Experiential retail strategies to boost luxury this Christmas

December 1, 2021
Experiential retail strategies to boost

This Christmas, in an uncertain retail landscape, luxury brands and stores must differentiate themselves with greater distinction than ever before. Doubts surrounding a return to ‘normality’ – due to a succession of supply chain issues – means forward-thinking marketing strategies must be deployed to win and retain new consumers.

Experiential retail strategies to boost

Robert Lockyer, CEO, and founder of Delta Global

Accordingly, brands need to prioritise the experiential argues Robert Lockyer, CEO, and founder of Delta Global, a sustainable packaging solutions provider for luxury brands.

In times of normalcy, it is common to have a Christmas marketing plan finalised and ready for implementation by September. Yet, if we wind back to that time, news feeds talked of fuel crises, scarcity of products, congested supply chains, and heavily delayed deliveries. You would be forgiven if your marketing ambitions and profit forecasts for the Christmas period were somewhat moderated.

The more optimistic predictions for 2021 forecast a return to near 2019 levels. But this tends to assume a return to 2019 levels of undisrupted supply chains – something that now seems impossible at the time of writing. The best we can hope for is a return to normalised supply chains, according to Drewry, the maritime research company, is at the end of 2022.

This is a particular problem for the luxury sector. A luxury customer does not expect compromise – on the quality of materials, on the variety of a range, or with significant delays in the delivery of the product. It is why the forecasts for pandemic-related losses for the luxury sector were second only to hospitality, cited at around $450 – $600 billion in sales.

This leaves luxury retailers with two choices. To capitalise on the Christmas market, you can ignore the complexities and simply increase prices to cover for any shortfall on profit aims and projections. But the price hike deployed by luxury retailers in China between 2010 and 2014 serves as an example of aggressive increases and their potential consequences. Unless you have a loyal customer base born of several decades of marketing, price hikes can kill a luxury brand.

“In watches, the idea was to increase prices and continue to develop rich merchandising, but when the [Chinese economy] boom ended many companies and brands had to reconsider their price and product architecture,” says Francesca Di Pasquantonio, managing director of equity research at Deutsche Bank. “Many brands in the category have never recovered.”

If you do not happen to be a luxury heritage label backed by a multinational corporation, another strategy is required: Experiential retail.

Experiential retail 

Experiential retail offers additional experiences beyond browsing and buying.
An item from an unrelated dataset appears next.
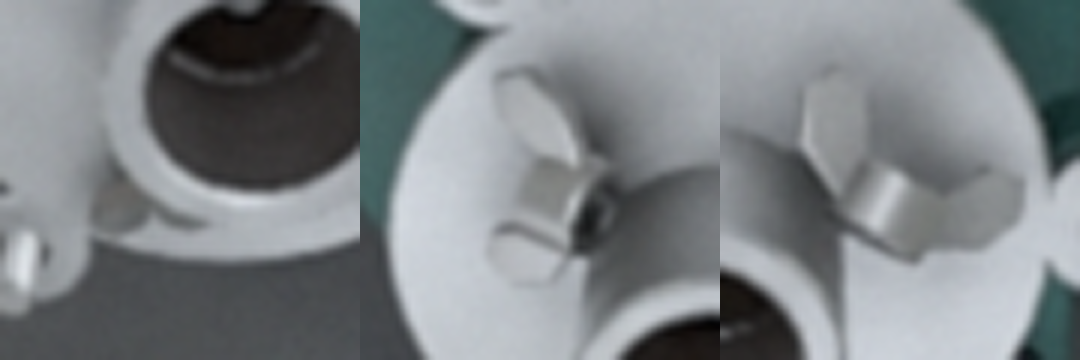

In the context of luxury retail, when something of significance cannot be delivered upon – in short, an inventory flow with little precision, a limited selection, uncertain deliveries, and shortage of materials – it must be replaced.

This Christmas, luxury brands need to consider simple experiential strategies to protect themselves from these sudden pitfalls. In a competitive market where luxury retailers are competing for custom without the assurance of certainty, a luxury brand must attempt to differentiate. Experiential retail helps us to do this.

The benefits of experiential retail make it an essential Christmas marketing tool. Consumers are increasingly and significantly expectant of experiential services. In this market, waiting for a consumer to make several purchases before loyalty is won is not feasible. Implementing an experiential retail strategy can greatly increase the rate of brand loyalty: 93% of customers say they will likely purchase again if their previous experience was excellent.

Online and in-store     

There are two ways an experiential retail strategy can be implemented: online and in-store.

A memorable, immersive luxury retail in-store experience can be executed in two ways; the Nike way, and the Apple way. The Nike approach delivers an intimate one-to-one personalised shopping journey. The look, feel, and flow of the store align with the Nike app, which customers are encouraged to use. Nike refers to it as a ‘digitally enabled playground’ where the personalisation of products, including digitised foot scanning, attunes the product to the person. This type of experiential retail service takes considerable planning.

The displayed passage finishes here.